Transformation layers basically do this but stacked on top of one another and multiple times. Transformation layers accept a position value and then do the opposite of the desired transformation (just like how we subtracted instead of added) to test the position value around a basic shape.

So, to make a Transformation layer you simply have to write a class that extends the interface Layer. The interface requires three things, how the maximum value will change when the transformation is applied, how the minimum value will change when the transformation is applied, and what transformation we should apply to each point being fed into the test equation.

Lets say you wanted to write a version of the TranslateLayer you would modify the max and min values by simply adding the translation to them (this is because in absolute space the max and min values are moving to where you'd imagine the shape would be), but you would modify the equation in the inverse way, by subtracting the translation. What this does is it tells the generator to look at a different point in the world (the max and min values) to test the blocks, so when the blocks enter the test function we have to undo that movement to another part of the world.

Hopefully that made some sense, if you've taken geometry it should be pretty easy to understand, we basically just sequentially do the inverse of each transformation going downwards in order to test the shape based on a simpler model.

Custom Validation Layers

In case you want to create a custom validation layer, here's how. Just simply write your own class that extends the Validator interface. The interface requires one method validate which takes a Shape and returns a boolean value. You can check whatever fields you want within the Shape based in whatever context you like, and determine if the Shape is valid or not.

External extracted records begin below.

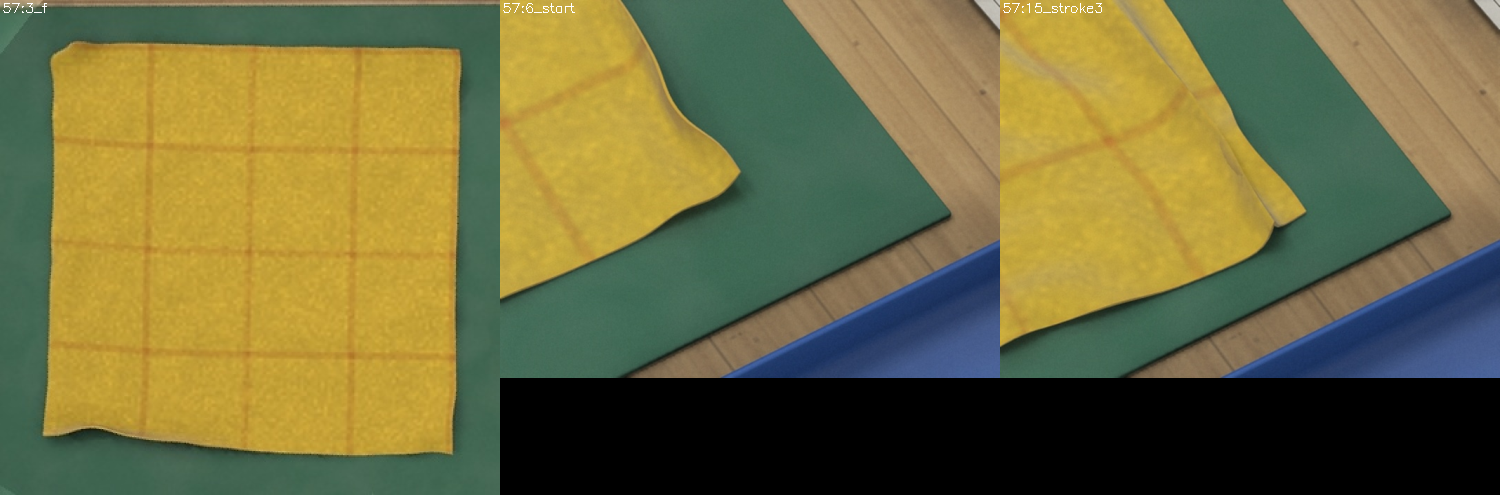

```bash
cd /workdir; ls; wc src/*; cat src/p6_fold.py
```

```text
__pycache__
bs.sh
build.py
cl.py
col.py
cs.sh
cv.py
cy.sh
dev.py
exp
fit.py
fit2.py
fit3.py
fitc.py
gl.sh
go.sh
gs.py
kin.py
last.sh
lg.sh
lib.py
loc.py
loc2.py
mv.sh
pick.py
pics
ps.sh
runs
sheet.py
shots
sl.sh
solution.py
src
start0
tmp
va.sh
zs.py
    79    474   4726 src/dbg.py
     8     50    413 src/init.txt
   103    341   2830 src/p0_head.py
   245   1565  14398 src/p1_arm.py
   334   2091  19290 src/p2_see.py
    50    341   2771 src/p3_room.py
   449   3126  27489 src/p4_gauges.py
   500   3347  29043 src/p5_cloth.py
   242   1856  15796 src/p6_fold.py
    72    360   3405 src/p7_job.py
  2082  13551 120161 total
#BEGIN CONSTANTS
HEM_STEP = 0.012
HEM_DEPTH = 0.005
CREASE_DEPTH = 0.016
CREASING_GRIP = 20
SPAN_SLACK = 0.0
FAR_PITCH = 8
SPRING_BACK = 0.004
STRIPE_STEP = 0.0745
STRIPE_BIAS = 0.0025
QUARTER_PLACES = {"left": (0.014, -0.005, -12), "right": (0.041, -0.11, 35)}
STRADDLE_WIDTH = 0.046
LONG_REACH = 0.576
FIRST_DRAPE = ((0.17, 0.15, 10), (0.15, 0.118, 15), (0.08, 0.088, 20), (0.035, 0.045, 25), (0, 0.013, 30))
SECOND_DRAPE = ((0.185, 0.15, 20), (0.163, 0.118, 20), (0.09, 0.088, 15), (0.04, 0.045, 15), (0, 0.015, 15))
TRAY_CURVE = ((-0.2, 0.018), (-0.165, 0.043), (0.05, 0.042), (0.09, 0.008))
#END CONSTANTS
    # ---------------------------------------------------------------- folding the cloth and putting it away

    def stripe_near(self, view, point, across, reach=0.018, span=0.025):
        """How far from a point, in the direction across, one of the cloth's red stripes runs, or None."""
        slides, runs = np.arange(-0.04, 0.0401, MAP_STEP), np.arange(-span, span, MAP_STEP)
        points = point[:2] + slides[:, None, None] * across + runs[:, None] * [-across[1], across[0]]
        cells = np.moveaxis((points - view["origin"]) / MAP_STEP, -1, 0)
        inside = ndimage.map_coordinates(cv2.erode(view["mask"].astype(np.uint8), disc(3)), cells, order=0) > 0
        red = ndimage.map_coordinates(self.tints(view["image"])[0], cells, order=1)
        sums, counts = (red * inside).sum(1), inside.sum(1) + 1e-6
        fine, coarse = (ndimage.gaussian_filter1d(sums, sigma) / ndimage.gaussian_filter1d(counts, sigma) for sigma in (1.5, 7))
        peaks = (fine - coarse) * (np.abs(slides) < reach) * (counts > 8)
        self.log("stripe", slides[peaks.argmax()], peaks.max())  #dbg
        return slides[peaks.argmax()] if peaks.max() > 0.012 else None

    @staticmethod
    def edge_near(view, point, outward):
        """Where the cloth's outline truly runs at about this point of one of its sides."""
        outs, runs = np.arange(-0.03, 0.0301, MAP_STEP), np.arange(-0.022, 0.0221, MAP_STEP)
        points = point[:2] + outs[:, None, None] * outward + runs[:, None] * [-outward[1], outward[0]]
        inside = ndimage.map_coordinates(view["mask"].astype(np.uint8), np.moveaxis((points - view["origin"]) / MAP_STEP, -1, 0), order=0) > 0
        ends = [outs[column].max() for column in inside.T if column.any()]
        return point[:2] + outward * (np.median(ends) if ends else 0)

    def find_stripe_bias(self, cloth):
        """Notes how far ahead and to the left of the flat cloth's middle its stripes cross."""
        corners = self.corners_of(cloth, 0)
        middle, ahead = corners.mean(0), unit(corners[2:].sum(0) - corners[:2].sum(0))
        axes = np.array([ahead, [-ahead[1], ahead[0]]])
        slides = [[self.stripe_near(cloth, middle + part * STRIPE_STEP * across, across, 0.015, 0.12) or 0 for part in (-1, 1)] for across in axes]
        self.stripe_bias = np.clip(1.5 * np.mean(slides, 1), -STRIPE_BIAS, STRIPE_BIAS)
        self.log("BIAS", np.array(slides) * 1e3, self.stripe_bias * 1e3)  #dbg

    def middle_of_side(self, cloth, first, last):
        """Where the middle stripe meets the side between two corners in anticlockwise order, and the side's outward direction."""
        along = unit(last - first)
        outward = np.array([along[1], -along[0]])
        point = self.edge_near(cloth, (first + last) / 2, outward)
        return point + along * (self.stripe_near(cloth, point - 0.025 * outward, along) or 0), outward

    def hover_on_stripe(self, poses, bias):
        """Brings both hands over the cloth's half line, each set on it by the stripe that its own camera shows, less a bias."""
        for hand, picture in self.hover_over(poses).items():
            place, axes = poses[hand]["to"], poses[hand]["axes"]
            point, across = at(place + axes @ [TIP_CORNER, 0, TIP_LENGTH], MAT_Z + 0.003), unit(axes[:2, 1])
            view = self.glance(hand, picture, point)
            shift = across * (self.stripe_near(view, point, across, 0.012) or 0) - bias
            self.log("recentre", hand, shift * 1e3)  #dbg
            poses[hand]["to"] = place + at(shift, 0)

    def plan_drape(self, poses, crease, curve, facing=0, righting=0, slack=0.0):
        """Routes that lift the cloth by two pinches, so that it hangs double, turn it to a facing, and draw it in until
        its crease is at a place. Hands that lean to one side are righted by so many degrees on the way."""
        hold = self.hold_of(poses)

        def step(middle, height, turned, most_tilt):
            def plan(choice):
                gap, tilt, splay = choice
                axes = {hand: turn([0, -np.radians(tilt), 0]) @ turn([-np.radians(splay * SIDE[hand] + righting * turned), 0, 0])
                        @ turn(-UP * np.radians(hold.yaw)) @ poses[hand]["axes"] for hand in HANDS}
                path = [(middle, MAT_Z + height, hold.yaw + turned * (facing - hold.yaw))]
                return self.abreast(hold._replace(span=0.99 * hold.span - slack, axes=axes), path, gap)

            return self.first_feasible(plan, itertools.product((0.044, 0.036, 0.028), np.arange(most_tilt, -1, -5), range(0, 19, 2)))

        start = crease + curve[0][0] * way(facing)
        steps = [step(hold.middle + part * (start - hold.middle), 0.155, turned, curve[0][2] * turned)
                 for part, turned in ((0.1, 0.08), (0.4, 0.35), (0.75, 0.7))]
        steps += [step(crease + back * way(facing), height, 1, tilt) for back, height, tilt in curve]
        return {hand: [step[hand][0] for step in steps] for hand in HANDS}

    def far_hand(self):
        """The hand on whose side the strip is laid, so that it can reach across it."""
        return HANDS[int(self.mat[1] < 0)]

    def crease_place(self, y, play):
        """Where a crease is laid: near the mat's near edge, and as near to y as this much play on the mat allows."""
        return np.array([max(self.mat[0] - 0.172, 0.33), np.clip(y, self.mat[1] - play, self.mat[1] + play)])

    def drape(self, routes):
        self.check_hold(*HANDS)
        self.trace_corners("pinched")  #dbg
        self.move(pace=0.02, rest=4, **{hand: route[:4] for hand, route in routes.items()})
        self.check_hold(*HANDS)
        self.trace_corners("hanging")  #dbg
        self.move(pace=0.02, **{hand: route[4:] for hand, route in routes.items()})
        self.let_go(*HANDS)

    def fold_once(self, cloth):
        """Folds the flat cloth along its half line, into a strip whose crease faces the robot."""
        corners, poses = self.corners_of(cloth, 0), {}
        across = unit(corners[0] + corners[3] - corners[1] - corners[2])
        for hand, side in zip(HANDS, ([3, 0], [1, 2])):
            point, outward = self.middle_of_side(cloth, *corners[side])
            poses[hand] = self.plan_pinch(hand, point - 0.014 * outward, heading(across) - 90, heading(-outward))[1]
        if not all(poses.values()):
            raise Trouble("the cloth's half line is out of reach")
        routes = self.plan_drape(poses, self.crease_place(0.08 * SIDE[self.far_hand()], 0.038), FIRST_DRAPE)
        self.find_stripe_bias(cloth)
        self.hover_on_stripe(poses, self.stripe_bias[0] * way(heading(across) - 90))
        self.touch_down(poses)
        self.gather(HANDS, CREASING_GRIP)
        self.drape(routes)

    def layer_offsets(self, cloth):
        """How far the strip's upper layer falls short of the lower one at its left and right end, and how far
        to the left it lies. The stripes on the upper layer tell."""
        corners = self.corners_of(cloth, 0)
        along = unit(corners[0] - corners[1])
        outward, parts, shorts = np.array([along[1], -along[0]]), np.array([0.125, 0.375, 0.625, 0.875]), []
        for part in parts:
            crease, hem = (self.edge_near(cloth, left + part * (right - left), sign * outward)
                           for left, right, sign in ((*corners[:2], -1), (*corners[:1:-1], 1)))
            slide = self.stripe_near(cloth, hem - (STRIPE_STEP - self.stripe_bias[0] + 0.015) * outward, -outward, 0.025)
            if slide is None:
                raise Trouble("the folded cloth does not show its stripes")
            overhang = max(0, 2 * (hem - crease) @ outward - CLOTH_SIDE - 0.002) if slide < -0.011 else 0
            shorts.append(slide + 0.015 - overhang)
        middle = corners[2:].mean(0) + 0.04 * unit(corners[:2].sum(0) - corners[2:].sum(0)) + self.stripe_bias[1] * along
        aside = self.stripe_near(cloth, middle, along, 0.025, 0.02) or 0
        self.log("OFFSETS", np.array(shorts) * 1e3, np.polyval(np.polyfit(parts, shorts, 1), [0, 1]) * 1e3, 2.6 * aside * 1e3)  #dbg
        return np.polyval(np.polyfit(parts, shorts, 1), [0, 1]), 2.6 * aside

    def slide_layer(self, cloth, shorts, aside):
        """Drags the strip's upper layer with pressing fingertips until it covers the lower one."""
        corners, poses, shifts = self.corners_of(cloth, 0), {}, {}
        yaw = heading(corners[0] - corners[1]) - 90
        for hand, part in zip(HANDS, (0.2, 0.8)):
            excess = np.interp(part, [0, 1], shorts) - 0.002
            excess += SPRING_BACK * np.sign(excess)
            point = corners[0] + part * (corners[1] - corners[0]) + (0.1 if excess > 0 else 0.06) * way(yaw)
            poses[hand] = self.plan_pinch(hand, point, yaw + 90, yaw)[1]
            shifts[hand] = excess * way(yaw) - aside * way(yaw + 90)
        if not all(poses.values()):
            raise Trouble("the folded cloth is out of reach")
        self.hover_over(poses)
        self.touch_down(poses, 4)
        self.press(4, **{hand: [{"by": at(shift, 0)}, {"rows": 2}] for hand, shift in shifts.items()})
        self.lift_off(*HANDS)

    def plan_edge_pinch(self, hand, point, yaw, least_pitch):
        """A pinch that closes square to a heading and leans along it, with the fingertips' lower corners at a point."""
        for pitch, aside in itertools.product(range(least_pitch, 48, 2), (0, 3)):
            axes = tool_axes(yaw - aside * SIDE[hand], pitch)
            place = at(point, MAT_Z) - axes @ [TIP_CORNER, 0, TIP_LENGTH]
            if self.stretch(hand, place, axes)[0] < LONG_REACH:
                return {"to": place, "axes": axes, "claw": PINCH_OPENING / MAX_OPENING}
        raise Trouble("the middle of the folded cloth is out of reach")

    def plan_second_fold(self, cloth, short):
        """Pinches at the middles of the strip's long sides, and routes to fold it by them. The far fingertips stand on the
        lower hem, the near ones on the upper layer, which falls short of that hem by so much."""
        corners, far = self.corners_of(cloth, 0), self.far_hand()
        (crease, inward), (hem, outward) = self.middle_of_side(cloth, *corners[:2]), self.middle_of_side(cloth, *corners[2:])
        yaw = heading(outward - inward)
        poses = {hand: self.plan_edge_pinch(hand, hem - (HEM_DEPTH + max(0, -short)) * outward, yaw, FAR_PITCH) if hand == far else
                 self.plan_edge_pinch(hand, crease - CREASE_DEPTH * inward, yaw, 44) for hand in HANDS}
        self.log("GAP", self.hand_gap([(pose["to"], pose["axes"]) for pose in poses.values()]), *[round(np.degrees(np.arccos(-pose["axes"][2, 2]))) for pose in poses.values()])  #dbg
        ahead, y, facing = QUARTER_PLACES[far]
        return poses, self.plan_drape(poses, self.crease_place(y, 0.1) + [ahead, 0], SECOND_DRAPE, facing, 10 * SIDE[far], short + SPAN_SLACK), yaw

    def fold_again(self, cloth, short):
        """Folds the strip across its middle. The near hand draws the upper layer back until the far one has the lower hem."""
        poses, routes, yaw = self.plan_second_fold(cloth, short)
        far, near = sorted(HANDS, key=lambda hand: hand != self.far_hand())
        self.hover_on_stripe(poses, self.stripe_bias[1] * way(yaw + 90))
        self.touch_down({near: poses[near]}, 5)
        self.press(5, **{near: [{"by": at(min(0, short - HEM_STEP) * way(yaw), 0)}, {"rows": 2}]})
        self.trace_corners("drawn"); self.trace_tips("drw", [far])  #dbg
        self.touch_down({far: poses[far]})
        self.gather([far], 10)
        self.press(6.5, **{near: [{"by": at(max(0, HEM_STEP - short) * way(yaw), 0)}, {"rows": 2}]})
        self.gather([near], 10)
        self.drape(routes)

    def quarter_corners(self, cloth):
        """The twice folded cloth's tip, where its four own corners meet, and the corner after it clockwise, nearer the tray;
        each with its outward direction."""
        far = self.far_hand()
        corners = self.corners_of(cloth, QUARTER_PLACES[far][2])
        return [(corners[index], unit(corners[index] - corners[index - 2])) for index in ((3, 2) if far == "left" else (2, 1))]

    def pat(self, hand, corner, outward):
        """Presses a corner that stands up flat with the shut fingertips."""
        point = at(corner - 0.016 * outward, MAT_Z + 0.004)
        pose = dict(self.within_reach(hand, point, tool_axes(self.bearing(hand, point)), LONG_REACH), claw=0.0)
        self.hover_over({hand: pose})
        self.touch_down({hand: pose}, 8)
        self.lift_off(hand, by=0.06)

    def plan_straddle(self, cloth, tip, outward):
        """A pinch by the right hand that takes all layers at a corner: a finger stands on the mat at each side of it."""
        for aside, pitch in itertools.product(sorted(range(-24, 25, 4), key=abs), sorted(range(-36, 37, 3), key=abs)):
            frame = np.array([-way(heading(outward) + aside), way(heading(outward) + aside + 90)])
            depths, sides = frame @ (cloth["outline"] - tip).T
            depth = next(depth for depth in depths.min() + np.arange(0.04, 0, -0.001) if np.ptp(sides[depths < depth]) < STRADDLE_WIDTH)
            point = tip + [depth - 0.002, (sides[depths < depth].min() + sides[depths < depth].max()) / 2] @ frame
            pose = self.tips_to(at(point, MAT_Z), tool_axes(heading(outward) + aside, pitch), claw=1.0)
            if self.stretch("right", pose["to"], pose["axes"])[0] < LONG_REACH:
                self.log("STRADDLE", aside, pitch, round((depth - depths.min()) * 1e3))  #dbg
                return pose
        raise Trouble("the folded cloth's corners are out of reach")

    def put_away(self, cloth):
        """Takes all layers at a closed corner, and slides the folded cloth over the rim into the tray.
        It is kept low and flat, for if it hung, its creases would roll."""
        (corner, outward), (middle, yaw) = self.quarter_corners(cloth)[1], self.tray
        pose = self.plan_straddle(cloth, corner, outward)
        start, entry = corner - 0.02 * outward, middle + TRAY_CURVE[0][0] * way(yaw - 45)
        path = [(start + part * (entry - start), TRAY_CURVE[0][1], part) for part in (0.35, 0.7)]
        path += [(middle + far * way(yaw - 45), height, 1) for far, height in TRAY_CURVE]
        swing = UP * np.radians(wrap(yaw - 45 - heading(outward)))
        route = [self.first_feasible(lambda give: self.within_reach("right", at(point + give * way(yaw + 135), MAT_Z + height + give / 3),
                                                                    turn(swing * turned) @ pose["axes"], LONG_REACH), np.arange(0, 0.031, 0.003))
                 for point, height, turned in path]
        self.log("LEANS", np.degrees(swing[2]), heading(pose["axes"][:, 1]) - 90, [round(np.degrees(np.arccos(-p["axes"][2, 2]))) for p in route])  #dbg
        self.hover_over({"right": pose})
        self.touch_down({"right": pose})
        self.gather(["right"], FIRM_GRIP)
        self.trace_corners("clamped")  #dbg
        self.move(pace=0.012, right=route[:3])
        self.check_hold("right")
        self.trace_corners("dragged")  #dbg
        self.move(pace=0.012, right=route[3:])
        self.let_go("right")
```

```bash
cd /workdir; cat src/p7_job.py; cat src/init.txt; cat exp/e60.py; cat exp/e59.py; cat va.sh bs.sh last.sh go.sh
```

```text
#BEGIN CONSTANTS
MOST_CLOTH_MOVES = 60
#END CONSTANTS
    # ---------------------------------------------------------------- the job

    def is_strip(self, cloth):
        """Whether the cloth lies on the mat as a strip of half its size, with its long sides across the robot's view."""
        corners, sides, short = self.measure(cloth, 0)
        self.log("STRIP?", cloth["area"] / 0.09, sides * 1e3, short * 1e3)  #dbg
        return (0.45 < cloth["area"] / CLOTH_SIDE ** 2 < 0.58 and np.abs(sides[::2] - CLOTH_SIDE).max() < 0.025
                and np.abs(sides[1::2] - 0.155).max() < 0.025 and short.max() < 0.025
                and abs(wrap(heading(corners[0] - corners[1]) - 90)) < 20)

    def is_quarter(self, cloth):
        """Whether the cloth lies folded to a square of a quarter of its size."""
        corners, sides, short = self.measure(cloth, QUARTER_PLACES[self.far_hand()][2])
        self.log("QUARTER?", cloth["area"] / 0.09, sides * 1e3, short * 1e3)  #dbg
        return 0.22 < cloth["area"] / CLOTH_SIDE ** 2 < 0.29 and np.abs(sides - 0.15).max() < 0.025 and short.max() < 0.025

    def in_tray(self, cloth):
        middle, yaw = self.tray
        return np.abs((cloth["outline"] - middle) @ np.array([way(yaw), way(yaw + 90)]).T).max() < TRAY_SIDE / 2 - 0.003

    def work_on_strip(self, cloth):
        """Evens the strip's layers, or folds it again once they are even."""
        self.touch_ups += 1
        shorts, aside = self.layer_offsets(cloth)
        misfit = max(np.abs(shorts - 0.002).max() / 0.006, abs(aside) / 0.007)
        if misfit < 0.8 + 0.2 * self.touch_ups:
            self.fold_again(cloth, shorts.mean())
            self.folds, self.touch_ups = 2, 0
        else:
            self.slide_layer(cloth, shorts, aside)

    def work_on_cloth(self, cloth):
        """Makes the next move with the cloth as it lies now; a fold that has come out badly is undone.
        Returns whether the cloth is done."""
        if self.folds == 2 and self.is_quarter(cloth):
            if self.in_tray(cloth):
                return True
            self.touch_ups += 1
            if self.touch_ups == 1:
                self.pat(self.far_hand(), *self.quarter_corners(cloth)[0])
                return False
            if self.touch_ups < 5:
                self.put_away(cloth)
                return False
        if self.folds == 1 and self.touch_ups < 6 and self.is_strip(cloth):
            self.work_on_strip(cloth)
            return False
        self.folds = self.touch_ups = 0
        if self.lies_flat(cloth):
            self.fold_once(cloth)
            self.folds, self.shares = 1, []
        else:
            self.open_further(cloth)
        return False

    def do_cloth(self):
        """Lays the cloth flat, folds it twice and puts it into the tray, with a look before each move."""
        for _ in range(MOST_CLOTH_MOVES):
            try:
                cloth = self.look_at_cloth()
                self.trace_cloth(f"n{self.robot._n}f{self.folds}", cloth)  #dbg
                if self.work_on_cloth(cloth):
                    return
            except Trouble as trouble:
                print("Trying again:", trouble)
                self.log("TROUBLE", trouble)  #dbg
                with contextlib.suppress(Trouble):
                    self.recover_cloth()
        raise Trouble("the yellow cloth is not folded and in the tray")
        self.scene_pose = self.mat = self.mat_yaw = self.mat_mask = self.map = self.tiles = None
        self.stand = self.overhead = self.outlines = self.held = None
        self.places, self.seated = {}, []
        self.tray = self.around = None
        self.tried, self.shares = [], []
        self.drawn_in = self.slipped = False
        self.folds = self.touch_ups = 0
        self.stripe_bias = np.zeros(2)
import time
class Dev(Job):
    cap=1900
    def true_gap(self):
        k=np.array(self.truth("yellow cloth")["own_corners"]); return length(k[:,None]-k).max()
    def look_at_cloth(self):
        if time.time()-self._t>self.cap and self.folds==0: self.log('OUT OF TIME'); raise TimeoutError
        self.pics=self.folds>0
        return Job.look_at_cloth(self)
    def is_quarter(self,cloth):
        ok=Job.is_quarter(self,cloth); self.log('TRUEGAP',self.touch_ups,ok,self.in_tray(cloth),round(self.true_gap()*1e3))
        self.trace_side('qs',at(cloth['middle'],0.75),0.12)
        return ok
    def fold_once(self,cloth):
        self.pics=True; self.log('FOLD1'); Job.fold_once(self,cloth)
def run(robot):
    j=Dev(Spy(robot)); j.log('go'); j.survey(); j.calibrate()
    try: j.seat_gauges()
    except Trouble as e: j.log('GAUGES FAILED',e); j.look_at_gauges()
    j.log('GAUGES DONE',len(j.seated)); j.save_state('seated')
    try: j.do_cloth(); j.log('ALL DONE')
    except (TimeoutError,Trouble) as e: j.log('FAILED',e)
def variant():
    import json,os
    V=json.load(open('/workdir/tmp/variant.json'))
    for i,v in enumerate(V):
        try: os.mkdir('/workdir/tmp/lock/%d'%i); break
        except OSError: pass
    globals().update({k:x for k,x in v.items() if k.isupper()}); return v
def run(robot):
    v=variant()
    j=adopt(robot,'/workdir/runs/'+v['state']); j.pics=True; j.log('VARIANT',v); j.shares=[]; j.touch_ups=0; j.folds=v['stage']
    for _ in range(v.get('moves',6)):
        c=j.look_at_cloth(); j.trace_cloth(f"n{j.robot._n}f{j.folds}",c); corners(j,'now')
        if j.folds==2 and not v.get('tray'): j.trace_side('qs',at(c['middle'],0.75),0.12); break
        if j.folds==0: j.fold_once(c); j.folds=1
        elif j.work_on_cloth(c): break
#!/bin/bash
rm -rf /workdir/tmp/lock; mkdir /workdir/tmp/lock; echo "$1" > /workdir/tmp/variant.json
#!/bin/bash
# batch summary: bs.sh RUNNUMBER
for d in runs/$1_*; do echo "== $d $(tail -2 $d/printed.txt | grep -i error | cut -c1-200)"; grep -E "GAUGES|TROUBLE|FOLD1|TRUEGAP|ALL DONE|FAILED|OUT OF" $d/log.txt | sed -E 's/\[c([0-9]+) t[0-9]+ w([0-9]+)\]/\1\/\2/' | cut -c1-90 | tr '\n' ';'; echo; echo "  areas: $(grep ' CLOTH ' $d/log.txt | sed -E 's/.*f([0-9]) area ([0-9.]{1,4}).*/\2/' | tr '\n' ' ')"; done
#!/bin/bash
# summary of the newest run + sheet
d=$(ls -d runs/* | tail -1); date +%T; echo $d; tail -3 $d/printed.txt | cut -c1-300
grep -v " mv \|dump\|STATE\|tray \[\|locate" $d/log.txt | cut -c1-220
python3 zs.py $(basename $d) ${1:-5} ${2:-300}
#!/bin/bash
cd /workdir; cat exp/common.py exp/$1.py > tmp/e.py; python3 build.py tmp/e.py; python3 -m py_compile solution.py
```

Another thing that should be noted is that you can call Shape.validate multiple times in line meaning you can have multiple validation layers that do different things based on the result.

Common Implementations

Here are some common implementations of the Shapes library

This implementation will make an ellipse shape, rotate it, and then translate it to the given position. After that it will check if all of the blocks within the shape are clear, and if they are then it'll fill the shape with blue concrete.

Shapes.ellipse(10, 10)
    .applyLayer(RotateLayer.of(Quaternion.of(0.854, 0.146, 0.354, 0.354)))
    .applyLayer(TranslateLayer.of(Position.of(pos)))
    .validate(AirValidator.of(world), (shape) -> shape.fill(SimpleFiller.of(world, Blocks.BLUE_CONCRETE.getDefaultState())));

This implementation will make an ellipse shape, translate it to the given position, and then filter the blocks within the shape to only those that currently have air. After that it'll fill those blocks with blue concrete.

Shapes.ellipse(10, 10)
    .applyLayer(TranslateLayer.of(Position.of(pos)))
    .stream()
    .filter(AirValidator.of(world))
    .forEach(SimpleFiller.of(world, Blocks.BLUE_CONCRETE.getDefaultState()));

The difference between the two is that the former is all or nothing, while the latter fills what it can without replacing existing blocks. You could do without either filter type and simply fill all of the blocks as well.